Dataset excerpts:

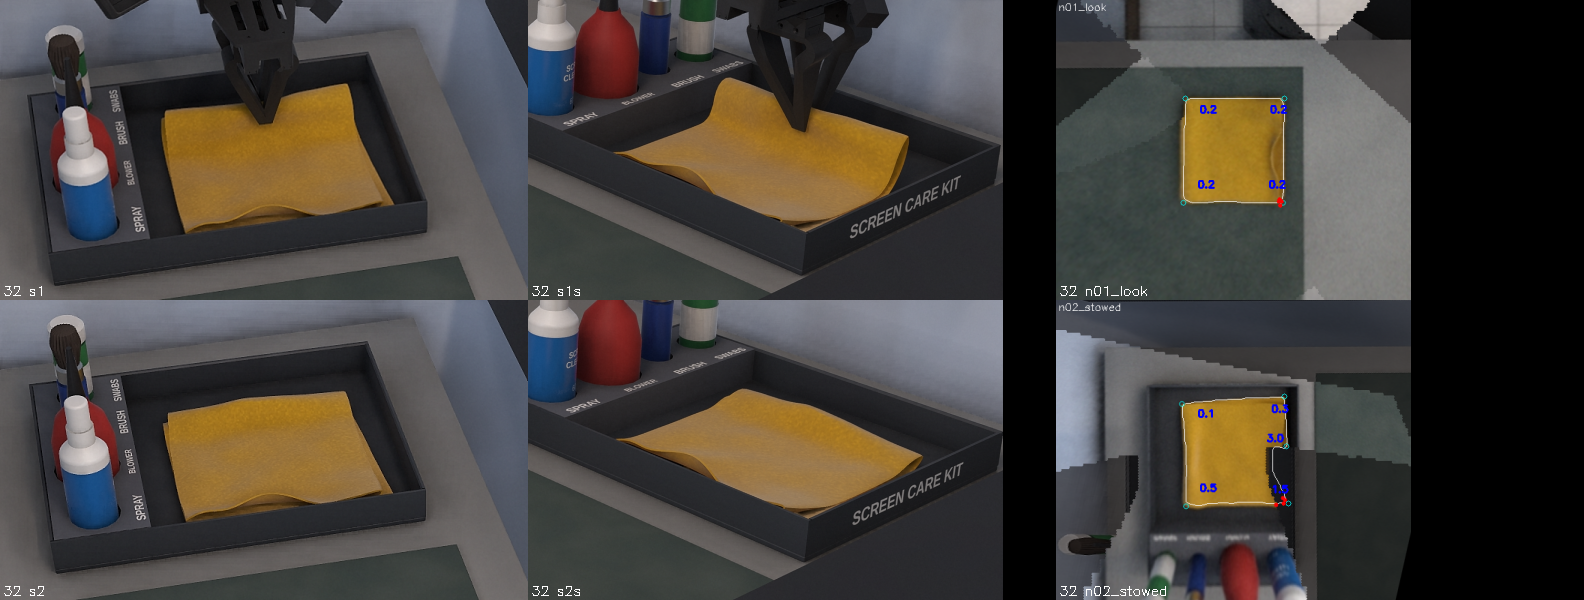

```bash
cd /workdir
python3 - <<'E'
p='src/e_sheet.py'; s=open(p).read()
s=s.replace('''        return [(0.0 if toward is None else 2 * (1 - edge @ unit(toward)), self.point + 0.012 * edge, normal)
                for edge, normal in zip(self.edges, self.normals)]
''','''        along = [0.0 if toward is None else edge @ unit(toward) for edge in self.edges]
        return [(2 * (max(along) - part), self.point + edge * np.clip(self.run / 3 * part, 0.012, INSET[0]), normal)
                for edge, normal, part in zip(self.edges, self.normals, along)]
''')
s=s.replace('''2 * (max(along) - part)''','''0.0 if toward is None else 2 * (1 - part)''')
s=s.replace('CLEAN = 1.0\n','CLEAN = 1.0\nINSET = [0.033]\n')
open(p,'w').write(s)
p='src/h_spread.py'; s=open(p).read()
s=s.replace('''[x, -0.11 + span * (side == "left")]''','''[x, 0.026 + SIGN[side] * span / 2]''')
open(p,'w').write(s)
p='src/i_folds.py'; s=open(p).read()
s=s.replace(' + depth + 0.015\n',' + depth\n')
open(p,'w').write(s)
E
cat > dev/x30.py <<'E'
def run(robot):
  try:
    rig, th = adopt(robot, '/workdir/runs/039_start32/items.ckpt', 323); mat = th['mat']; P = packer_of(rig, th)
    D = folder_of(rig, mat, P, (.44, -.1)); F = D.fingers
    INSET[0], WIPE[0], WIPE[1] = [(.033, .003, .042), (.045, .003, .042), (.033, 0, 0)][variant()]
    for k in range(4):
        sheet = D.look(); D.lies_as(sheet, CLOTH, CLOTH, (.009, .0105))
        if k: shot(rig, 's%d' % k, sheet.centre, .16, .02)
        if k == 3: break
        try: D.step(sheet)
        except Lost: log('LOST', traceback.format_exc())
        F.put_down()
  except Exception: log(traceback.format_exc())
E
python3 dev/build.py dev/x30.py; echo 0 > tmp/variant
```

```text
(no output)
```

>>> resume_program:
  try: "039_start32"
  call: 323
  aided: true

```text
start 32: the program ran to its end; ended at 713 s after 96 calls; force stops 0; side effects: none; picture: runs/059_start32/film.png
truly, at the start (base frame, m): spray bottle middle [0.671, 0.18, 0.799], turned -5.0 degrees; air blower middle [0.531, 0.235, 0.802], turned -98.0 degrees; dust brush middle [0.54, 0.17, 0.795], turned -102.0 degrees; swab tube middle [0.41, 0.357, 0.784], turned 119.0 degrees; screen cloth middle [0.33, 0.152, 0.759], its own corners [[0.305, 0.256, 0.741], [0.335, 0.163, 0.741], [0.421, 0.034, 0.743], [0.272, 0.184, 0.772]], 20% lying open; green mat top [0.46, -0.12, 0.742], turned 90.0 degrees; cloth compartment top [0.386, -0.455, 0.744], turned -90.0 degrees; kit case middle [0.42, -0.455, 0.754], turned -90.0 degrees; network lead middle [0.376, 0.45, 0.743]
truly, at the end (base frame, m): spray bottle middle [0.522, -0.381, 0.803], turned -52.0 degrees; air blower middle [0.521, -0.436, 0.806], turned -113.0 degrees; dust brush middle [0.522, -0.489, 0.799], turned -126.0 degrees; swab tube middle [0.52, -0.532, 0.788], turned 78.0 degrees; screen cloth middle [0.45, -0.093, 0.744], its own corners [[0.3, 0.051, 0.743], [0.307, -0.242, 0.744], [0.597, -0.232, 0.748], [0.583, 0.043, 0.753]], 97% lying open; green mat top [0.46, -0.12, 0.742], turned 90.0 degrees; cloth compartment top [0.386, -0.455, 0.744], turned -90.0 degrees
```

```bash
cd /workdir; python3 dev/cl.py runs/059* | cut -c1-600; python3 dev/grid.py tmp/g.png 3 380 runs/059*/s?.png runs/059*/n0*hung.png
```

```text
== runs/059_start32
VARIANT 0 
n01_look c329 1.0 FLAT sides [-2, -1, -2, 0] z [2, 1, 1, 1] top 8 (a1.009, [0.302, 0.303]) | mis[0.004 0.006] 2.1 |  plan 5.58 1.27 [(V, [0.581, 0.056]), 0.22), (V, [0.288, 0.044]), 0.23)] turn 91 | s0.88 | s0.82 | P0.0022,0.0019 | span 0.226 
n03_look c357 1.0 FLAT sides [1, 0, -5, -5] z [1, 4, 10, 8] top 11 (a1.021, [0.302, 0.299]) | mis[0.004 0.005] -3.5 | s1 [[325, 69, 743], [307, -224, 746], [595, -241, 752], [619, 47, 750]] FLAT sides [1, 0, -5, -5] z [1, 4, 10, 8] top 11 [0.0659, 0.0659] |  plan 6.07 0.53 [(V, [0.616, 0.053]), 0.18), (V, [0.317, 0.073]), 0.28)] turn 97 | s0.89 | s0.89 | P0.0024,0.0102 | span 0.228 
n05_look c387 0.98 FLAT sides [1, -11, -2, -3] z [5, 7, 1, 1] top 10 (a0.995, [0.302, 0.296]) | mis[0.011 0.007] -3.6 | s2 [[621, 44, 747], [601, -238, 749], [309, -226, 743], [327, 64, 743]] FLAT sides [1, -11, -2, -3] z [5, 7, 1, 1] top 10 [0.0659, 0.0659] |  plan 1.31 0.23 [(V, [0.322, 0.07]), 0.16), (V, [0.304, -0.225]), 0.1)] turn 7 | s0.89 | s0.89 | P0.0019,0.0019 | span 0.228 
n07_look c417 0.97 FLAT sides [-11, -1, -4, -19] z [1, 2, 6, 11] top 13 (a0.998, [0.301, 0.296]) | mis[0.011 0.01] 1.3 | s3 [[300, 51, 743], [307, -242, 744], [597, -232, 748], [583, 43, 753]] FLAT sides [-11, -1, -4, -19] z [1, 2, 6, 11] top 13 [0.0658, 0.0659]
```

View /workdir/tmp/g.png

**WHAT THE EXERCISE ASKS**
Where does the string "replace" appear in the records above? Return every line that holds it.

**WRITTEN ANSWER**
s=s.replace('''        return [(0.0 if toward is None else 2 * (1 - edge @ unit(toward)), self.point + 0.012 * edge, normal)
s=s.replace('''2 * (max(along) - part)''','''0.0 if toward is None else 2 * (1 - part)''')
s=s.replace('CLEAN = 1.0\n','CLEAN = 1.0\nINSET = [0.033]\n')
s=s.replace('''[x, -0.11 + span * (side == "left")]''','''[x, 0.026 + SIGN[side] * span / 2]''')
s=s.replace(' + depth + 0.015\n',' + depth\n')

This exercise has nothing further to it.